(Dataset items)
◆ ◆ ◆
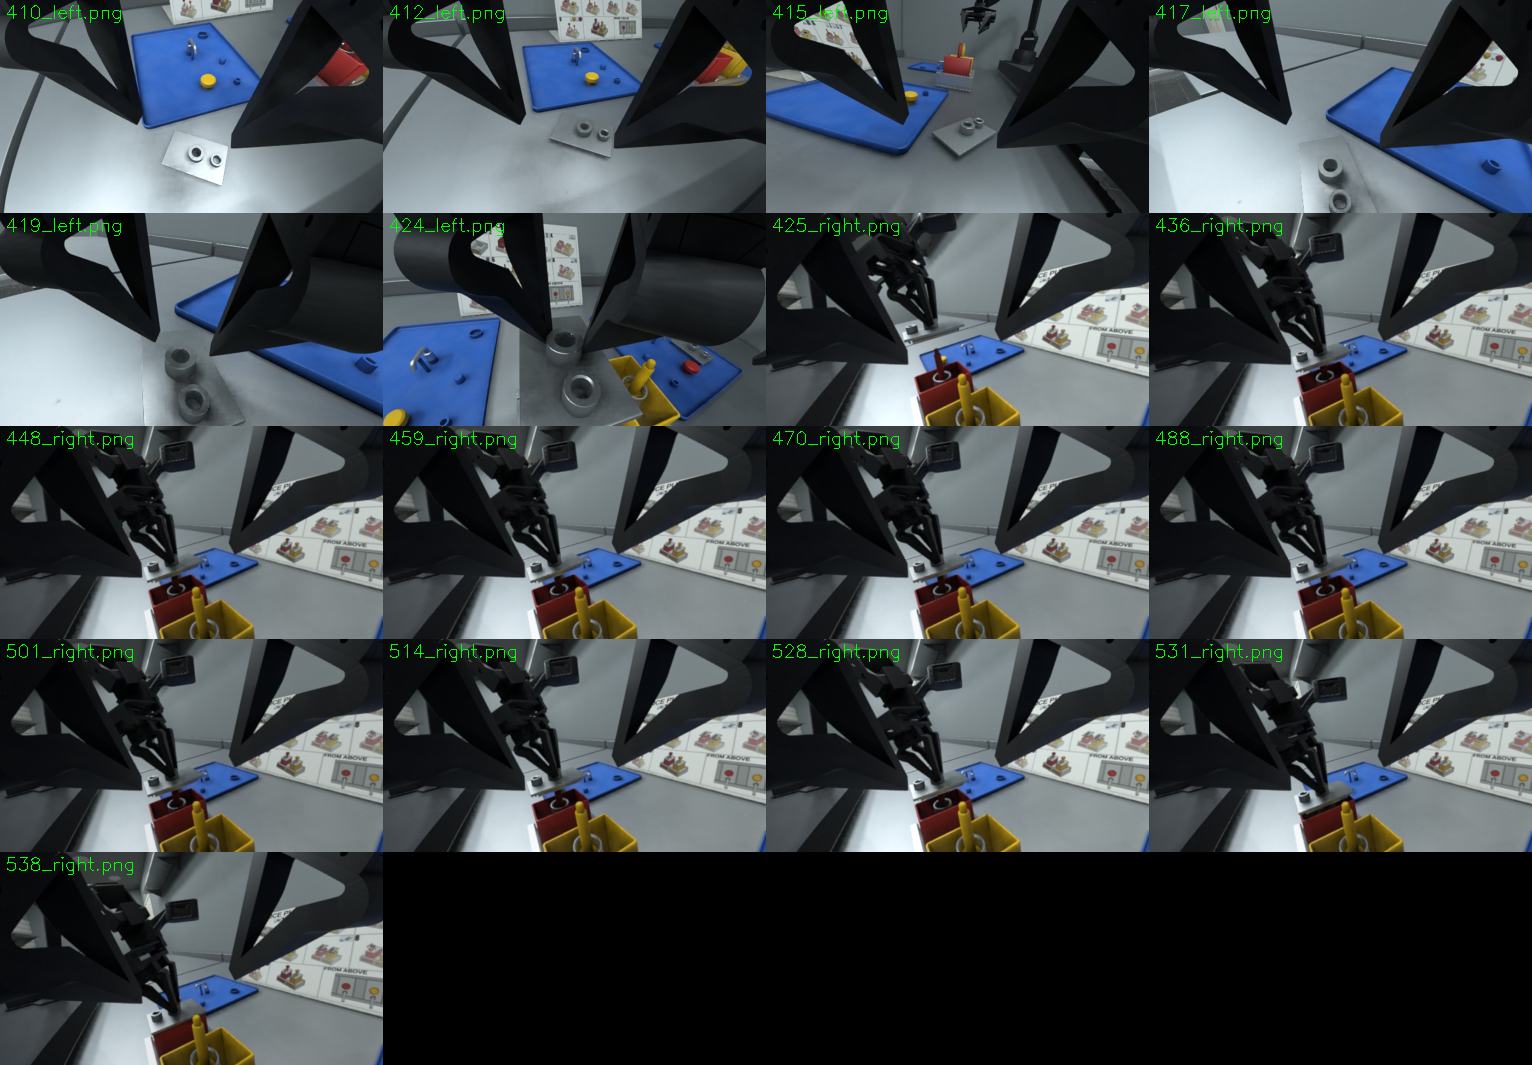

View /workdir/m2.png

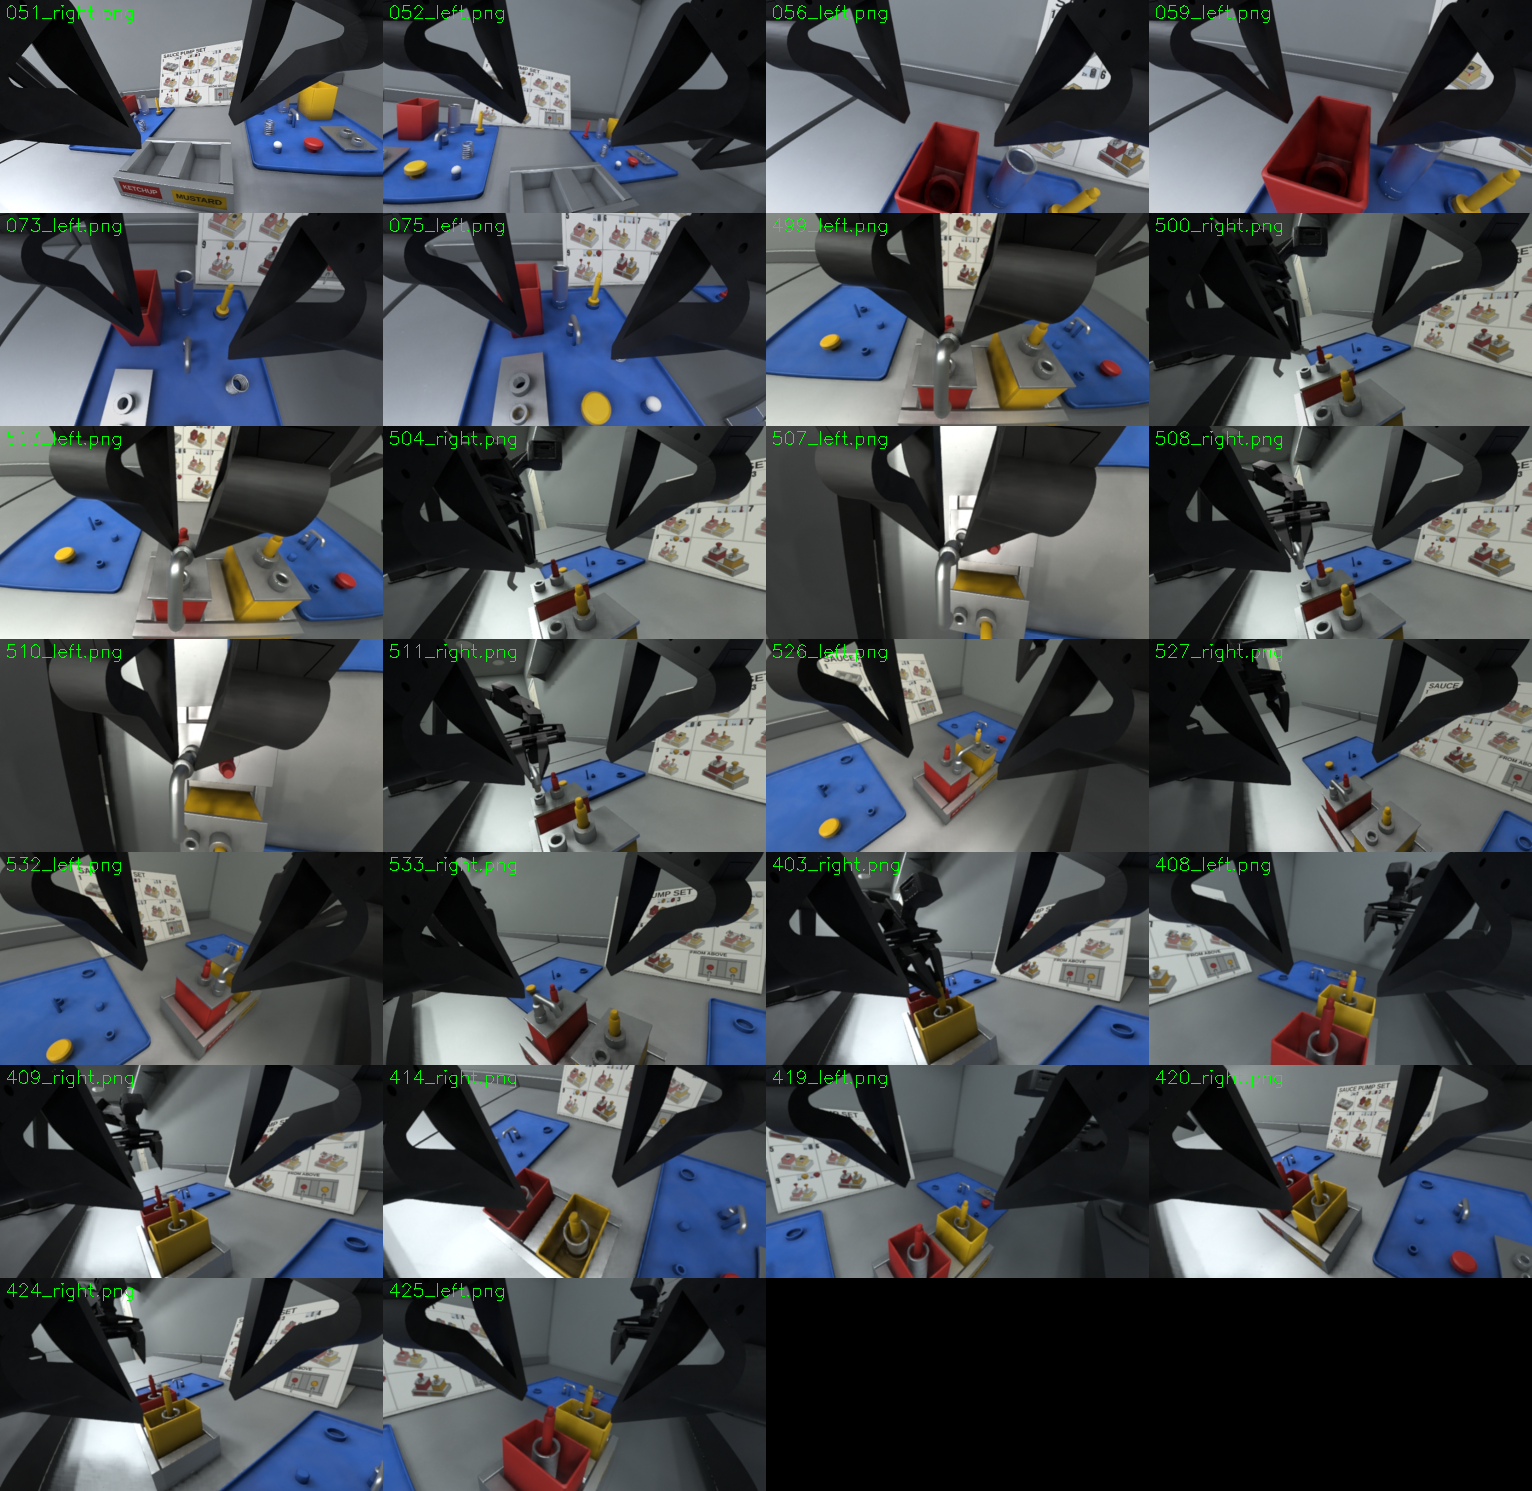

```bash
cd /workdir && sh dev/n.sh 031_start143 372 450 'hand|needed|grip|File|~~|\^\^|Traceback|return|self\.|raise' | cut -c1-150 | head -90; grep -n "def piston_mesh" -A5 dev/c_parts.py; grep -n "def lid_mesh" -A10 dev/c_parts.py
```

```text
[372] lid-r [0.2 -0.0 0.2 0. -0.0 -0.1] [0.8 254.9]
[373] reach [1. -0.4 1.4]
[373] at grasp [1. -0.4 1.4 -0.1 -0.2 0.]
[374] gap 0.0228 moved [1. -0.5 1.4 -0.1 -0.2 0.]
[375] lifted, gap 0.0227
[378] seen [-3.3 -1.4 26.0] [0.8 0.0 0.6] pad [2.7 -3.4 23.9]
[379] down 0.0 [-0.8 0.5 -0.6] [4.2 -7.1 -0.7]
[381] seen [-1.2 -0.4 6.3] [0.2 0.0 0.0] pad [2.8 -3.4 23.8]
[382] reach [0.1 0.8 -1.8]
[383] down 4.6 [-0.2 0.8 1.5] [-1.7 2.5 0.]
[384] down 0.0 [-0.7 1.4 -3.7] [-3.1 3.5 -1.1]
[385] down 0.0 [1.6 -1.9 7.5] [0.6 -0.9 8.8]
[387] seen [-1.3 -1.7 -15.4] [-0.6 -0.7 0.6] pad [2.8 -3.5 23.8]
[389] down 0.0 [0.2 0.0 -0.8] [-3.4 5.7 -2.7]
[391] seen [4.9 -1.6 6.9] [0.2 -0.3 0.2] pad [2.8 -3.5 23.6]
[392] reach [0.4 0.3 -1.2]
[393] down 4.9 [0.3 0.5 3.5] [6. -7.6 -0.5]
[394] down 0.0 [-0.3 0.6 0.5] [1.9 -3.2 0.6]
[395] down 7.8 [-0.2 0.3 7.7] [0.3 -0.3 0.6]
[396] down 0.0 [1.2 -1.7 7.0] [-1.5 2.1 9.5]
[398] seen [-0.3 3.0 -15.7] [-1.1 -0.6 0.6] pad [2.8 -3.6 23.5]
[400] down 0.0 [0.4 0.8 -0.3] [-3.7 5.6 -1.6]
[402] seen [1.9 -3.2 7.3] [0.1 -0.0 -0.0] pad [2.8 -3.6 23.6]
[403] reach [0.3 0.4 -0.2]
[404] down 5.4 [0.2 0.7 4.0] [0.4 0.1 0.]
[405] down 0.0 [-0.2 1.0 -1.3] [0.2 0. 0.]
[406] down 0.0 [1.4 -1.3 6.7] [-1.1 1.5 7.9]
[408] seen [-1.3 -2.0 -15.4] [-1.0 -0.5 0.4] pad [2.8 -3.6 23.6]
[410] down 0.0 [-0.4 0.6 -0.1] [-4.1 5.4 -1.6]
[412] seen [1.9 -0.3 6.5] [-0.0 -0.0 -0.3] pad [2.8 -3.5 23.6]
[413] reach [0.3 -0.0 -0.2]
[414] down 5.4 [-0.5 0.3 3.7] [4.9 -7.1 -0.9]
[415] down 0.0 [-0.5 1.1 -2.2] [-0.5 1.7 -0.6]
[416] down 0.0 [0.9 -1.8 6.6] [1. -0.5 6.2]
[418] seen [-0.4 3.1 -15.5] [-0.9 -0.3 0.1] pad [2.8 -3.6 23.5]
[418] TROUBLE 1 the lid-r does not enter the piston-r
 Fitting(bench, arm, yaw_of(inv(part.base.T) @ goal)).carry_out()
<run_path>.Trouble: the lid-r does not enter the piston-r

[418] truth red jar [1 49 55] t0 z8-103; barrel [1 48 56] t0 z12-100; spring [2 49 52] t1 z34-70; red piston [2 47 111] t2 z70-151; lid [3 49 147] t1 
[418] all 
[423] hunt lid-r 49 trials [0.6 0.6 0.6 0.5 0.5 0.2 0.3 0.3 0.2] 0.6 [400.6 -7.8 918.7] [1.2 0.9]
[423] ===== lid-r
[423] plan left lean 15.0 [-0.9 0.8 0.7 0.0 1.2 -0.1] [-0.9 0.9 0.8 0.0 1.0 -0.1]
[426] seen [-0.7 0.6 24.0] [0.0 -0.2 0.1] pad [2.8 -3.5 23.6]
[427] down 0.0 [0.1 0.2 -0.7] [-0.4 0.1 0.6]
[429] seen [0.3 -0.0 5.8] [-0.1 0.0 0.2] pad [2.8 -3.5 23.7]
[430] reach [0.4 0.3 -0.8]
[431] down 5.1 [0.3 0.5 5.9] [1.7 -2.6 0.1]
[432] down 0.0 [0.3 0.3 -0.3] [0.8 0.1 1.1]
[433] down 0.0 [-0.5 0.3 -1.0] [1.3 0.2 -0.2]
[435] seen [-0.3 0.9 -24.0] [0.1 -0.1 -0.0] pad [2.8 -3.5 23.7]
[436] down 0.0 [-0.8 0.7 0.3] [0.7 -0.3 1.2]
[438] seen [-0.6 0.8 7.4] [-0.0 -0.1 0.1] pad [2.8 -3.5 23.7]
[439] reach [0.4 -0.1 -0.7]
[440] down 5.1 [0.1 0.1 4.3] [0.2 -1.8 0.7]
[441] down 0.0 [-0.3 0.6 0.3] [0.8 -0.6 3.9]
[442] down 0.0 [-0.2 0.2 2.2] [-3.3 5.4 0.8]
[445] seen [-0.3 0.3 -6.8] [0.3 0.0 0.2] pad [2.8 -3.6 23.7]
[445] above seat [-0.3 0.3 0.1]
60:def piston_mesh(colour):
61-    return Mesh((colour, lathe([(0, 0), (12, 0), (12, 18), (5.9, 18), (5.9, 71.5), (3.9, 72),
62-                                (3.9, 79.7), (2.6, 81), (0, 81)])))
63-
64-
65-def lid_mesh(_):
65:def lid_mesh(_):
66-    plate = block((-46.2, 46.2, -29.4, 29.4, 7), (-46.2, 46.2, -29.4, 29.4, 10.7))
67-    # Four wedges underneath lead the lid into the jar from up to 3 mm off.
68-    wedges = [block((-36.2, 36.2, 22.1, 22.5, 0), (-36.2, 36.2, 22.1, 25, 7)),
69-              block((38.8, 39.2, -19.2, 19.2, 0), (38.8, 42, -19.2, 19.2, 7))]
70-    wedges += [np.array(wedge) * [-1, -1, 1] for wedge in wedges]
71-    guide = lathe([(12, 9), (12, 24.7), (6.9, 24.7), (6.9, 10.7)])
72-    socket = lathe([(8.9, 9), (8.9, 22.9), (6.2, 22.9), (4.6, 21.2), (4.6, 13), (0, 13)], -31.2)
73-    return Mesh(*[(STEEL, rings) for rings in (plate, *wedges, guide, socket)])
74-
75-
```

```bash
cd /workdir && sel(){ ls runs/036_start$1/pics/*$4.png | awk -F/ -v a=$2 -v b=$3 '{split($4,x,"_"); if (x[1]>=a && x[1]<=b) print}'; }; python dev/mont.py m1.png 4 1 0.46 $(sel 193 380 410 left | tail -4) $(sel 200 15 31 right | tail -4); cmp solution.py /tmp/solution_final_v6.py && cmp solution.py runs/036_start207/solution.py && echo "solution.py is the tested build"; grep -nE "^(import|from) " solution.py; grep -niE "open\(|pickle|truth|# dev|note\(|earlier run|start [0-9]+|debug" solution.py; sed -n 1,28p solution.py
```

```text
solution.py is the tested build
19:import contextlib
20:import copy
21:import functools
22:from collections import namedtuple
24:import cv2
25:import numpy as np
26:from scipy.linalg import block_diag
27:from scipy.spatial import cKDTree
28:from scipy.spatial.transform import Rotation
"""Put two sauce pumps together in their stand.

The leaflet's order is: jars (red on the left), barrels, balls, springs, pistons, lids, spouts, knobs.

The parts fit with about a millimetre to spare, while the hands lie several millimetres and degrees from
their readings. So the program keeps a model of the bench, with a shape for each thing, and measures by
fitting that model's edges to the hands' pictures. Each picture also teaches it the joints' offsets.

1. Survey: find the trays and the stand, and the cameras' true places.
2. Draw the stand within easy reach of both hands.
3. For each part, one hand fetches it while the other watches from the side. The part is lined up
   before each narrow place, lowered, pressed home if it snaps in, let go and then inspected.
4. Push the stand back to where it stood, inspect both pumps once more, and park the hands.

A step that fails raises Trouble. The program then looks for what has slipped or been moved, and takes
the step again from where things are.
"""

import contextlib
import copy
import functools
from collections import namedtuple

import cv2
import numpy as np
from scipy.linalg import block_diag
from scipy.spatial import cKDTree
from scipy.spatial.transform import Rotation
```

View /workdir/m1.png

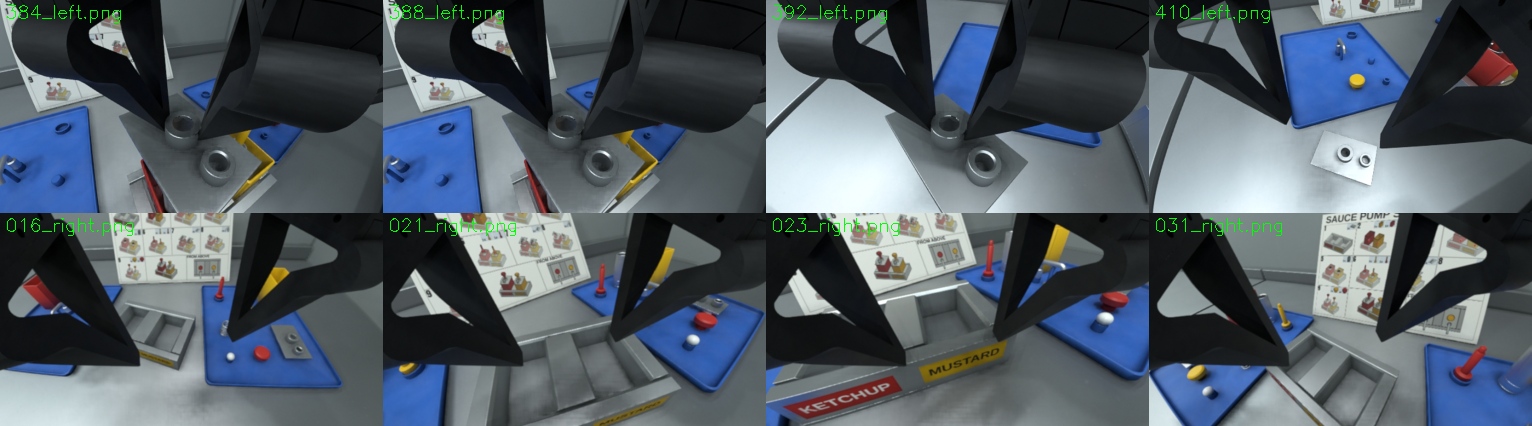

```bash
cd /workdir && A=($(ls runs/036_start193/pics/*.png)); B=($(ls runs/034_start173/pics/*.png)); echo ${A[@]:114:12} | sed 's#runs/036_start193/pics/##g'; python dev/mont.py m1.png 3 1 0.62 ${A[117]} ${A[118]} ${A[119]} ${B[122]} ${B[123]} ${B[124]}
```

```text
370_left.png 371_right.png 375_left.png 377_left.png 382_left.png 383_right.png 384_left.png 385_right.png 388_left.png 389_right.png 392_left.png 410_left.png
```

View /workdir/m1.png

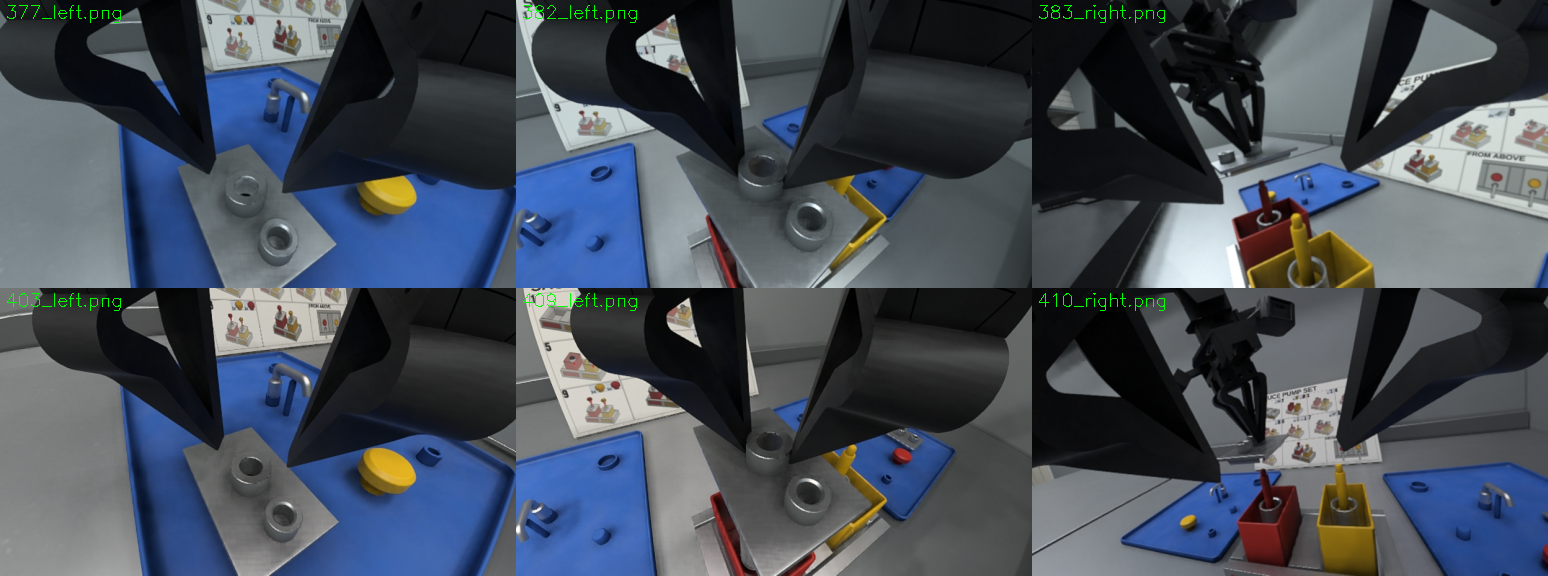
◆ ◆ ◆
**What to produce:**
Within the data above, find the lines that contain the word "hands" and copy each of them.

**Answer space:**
The parts fit with about a millimetre to spare, while the hands lie several millimetres and degrees from
fitting that model's edges to the hands' pictures. Each picture also teaches it the joints' offsets.
2. Draw the stand within easy reach of both hands.
4. Push the stand back to where it stood, inspect both pumps once more, and park the hands.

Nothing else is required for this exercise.